STEVEN CIOBO:  Sure. I think it's really good news for Queensland. I was speaking with Ewen Jones, the Member for Herbert, and he tells me that people in Townsville will be genuinely very excited about this opportunity. We're talking about a multi-billion dollar investment, both in terms of Shoalwater Bay and Townsville. We're going to see big improvements in terms of the capital that's been expended in terms of those defence bases and the training facilities that are there. There's going to be more troupes moving through. This is all a very positive story. It's part of our diversification of the Australian economy. It's going to underpin growth in jobs into the future.

ELIZA BORRELLO: Essentially this deal will see a foreign government sink $2.25 billion into two marginal liberal states or LNP seats on the eve of an election. Are you worried about the optics of that?

STEVEN CIOBO:  Not at all. I think that's a very cynical point of view. We are talking about two very established defence force bases and training facilities. That's what drove this, not the politics. I think most reasonable Australians would recognise, of course the focus is upon where we have defence bases. I don't think for a moment that Singapore was that concerned about which seats these bases happen to be in.

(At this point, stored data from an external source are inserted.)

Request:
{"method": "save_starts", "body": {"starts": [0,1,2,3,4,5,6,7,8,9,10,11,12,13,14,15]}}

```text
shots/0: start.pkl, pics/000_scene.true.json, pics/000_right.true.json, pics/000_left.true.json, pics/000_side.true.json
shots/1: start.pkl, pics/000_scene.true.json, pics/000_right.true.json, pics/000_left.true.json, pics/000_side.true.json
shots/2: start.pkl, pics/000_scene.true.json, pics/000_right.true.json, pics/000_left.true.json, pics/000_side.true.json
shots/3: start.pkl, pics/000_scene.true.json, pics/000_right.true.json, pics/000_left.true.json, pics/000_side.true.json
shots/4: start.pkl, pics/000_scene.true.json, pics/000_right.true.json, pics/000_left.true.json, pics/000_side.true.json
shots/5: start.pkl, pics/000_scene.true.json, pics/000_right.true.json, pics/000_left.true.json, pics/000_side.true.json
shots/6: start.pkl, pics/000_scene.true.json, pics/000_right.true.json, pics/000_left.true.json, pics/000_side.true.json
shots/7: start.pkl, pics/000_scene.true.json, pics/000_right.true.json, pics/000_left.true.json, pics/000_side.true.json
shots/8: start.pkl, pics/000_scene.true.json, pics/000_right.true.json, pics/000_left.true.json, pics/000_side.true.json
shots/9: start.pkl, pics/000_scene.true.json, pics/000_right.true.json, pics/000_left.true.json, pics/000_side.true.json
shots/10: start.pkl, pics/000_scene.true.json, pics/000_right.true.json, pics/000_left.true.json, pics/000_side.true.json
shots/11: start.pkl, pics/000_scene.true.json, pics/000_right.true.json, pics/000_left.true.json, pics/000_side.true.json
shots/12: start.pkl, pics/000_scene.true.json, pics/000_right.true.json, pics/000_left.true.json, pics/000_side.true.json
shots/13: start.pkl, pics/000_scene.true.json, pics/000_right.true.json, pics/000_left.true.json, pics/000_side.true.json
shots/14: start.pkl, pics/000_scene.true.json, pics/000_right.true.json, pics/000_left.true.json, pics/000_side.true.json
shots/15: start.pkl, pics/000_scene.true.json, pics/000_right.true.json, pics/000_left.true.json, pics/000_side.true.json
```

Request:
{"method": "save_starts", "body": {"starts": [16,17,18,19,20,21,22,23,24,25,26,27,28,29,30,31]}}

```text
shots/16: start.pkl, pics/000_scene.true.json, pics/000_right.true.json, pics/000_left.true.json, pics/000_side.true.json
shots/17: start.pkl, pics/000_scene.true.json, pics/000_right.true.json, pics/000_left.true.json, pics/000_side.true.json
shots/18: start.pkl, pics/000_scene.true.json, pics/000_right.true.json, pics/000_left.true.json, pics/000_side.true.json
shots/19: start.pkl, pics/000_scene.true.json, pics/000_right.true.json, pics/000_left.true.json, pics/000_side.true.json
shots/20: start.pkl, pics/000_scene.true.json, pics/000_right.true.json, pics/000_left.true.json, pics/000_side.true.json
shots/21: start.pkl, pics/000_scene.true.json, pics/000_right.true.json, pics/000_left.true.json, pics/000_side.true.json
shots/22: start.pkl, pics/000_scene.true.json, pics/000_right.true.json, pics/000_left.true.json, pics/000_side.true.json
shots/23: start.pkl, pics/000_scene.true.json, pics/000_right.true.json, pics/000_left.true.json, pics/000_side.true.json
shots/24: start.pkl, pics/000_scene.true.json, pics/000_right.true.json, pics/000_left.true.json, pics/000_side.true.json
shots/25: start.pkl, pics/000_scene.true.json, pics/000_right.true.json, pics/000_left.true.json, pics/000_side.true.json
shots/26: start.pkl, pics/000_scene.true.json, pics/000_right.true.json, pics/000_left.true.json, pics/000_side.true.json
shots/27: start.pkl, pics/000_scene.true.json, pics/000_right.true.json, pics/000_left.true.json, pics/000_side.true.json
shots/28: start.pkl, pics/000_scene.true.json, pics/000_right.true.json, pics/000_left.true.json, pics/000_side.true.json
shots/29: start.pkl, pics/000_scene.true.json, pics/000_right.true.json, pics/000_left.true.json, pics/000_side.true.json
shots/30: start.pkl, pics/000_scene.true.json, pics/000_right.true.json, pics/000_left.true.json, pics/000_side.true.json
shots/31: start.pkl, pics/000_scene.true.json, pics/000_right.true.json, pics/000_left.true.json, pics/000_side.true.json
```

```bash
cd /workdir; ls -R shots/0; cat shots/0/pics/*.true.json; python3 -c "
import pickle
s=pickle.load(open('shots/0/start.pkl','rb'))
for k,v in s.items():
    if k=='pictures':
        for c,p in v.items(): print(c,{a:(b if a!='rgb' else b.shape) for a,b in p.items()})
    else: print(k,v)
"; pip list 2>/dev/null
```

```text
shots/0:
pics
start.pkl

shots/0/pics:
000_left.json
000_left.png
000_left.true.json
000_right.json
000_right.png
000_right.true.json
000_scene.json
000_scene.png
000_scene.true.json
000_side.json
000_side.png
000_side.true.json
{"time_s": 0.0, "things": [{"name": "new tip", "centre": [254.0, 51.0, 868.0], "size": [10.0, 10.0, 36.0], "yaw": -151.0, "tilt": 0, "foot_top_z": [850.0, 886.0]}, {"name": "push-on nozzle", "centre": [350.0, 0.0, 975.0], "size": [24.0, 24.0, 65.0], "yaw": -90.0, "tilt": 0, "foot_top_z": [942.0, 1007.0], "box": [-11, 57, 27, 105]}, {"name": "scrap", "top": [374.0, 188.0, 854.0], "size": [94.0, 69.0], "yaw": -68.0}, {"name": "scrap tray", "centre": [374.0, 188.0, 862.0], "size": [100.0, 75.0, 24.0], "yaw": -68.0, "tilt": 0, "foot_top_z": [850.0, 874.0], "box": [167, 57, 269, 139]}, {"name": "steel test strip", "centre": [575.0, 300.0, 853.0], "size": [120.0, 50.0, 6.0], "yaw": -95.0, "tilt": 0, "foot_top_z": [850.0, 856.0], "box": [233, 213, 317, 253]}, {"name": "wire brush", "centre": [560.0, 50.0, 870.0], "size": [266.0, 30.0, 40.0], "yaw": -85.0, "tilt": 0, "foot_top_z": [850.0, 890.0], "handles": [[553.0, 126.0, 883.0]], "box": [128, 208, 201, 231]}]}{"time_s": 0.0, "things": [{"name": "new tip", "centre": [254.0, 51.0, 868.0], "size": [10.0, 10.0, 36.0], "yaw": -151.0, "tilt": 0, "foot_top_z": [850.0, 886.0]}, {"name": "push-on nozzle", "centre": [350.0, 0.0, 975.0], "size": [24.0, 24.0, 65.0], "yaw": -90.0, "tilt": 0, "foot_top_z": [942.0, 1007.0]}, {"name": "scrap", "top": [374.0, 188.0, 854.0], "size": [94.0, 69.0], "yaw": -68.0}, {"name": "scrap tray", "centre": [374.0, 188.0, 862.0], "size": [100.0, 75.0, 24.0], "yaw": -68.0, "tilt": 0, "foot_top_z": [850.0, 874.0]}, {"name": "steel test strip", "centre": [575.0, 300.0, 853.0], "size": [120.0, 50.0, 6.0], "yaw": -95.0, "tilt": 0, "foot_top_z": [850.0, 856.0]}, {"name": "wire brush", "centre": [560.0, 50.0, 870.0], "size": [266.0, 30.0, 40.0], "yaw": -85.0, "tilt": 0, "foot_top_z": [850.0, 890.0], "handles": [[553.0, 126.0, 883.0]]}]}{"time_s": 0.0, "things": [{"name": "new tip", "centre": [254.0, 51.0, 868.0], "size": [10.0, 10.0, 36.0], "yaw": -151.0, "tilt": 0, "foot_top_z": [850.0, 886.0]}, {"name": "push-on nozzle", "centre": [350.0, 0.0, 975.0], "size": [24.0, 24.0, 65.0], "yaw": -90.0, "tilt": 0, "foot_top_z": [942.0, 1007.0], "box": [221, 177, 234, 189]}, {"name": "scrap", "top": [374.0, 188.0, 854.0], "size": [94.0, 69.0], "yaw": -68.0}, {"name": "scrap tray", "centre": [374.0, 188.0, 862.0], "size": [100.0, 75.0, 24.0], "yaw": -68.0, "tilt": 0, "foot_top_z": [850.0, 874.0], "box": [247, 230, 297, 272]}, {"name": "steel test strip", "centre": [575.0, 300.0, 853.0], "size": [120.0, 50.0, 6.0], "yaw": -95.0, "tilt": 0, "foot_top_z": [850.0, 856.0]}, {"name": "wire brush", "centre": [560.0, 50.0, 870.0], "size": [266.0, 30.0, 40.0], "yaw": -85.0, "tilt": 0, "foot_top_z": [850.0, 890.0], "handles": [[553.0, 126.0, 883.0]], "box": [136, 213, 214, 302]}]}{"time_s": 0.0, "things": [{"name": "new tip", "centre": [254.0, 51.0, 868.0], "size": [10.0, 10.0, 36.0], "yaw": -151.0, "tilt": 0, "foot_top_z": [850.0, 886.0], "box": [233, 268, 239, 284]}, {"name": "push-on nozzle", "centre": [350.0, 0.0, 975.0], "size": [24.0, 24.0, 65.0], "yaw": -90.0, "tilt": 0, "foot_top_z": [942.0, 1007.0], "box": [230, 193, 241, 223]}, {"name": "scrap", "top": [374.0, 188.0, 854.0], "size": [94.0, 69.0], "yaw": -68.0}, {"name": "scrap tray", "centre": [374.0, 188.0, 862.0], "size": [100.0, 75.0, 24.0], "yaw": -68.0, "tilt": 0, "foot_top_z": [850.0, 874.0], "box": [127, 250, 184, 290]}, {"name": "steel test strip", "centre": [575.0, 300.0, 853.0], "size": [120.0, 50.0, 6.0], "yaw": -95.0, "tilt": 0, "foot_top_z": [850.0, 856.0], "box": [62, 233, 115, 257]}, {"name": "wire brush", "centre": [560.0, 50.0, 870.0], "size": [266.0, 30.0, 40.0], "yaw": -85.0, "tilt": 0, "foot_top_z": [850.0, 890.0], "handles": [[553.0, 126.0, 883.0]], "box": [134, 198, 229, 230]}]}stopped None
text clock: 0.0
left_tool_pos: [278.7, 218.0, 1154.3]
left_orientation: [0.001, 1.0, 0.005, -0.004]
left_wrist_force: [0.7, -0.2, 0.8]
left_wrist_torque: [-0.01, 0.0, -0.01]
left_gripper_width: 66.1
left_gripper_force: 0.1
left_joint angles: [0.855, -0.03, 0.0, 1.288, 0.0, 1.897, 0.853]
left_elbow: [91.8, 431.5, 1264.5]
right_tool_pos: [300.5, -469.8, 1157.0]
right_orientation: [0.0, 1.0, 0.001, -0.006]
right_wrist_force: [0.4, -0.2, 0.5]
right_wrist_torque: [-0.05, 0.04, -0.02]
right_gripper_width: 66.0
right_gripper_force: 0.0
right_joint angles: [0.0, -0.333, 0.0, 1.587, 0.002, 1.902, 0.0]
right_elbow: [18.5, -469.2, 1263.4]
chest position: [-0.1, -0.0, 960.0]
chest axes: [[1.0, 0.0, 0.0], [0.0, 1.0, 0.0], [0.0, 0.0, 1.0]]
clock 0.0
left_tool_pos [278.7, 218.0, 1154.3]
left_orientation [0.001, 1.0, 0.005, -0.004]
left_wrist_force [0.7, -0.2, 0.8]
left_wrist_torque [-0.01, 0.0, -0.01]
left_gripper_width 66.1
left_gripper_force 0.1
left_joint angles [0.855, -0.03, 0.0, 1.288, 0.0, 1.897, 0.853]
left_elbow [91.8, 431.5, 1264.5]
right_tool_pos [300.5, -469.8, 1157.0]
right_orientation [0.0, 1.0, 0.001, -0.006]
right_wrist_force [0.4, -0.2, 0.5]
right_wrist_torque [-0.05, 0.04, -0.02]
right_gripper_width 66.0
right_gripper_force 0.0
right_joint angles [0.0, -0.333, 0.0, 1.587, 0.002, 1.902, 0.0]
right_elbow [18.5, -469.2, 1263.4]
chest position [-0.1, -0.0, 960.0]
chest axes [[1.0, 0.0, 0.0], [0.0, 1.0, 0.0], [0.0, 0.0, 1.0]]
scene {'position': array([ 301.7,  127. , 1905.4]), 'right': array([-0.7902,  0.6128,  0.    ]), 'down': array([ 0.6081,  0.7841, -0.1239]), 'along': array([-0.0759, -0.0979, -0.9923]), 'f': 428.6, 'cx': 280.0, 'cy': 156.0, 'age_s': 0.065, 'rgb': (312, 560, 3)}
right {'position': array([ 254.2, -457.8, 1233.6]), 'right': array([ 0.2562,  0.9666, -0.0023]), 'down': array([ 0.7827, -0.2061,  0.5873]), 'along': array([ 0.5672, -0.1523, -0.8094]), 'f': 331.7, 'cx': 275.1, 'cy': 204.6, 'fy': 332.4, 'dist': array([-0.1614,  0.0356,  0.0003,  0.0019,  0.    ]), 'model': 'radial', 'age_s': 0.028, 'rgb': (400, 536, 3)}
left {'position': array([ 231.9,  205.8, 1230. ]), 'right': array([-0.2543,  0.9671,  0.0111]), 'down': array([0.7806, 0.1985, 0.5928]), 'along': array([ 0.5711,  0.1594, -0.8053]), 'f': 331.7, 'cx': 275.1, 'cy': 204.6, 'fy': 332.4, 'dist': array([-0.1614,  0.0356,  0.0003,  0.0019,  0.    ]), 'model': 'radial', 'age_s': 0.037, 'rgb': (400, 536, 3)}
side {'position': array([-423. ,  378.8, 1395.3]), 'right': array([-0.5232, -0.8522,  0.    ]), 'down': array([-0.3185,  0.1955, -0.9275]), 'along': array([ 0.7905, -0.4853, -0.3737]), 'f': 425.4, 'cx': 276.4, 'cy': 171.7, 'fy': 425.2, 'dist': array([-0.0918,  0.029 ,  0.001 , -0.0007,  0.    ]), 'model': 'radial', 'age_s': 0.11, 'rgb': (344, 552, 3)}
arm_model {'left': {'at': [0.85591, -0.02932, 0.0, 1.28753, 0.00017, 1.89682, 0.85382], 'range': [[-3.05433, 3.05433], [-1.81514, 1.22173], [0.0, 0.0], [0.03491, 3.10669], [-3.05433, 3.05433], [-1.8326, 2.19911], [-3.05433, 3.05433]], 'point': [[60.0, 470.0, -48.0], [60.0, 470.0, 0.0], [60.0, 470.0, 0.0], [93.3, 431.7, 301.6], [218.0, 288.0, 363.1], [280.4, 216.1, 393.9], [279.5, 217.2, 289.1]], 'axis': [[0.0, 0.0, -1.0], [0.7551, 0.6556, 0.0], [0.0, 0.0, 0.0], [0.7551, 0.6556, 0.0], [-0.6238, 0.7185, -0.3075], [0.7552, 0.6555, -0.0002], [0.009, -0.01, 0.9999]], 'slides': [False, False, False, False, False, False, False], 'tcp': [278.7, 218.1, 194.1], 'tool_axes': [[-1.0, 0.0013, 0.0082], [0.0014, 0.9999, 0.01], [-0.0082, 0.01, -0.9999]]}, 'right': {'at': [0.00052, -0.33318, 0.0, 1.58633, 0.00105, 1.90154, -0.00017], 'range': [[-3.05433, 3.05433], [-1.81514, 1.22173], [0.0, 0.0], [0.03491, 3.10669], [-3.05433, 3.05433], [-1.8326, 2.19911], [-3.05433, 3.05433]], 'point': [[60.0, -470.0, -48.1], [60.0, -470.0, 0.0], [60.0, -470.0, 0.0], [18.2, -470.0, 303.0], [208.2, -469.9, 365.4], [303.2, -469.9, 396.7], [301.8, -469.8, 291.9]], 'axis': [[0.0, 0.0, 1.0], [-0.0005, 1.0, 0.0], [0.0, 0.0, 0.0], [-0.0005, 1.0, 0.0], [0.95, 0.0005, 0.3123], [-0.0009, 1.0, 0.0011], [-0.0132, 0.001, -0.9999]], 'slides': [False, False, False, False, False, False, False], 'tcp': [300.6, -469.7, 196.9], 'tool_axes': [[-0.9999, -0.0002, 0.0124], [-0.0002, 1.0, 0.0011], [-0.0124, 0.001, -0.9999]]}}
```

ELIZA BORRELLO: The announcement is being made on the eve of an election though. Has it been fast-tracked in any way?

STEVEN CIOBO: No. This has been a calm, methodical, consistent approach. Full credit to Andrew Robb, both as previously Trade and Investment Minister, and now Special Envoy for Trade. One of the reasons why he stayed on in his role as Envoy for Trade was to build upon the significant work that he'd been undertaking over the past years in relation to bringing together Singapore and Australia. You’d recall, of course, that the Prime Ministers of Singapore and Australia announced last June that we wanted to bring our relationship more close and be able to go forward on that basis. This is a combination of work over that entire period.

ELIZA BORRELLO: There are some changes to visa arrangements. Can you take us through them?

STEVEN CIOBO: There's some really good news. What we've seen in terms of this agreement is an opportunity for us to clench with Singapore agreement around opportunities for increased flow of people between Singapore and Australia. If you're an Australian who wants to go to Singapore for business, more opportunity than ever before to be able to do that. If you're involved in the tertiary sector in terms of tertiary education and you're a student, there will be things like recognition of degrees that you have in Australia. That will be recognised in Singapore. It's going to help to cement the very strong people to people links that exist between Singapore and Australia. Those visa changes are just going to make it easier for our two nations to be able to work together.

ELIZA BORRELLO: I understand this marks the official end of your L plate. Andrew Robb's time is over and this is you moving into the spotlight. Do you feel you're ready?

STEVEN CIOBO: Look, I certainly do. I don't mind, people can call it whatever they want to call it, L plates or whatever. I actually think, and certainly it's been my experience from speaking with Australians, that they really value the fact that we've actually had a succession plan in place. Frankly most people say to me that they wish that happened in politics more often. The fact is that Trade is a complex portfolio. I don't feel in the least bit embarrassed about the fact that he and I have not only had a really close friendship and personal relationship and professional relationship for many years now, but we actually have been able to now pass the baton, so to speak, in a number of key areas. This is a great example of where Andrew Robb had unfinished business. He was able to finish and conclude the work he was doing with respect to this comprehensive strategic partnership with Singapore. In the interim I've been able to focus other areas in pursuing Australia's national interests, such as the resumption of formal discussions with Indonesia around a comprehensive economic partnership. As far as I'm concerned this just demonstrates that the Coalition is adopting a calm, methodical, business-like approach to good governance for our nation.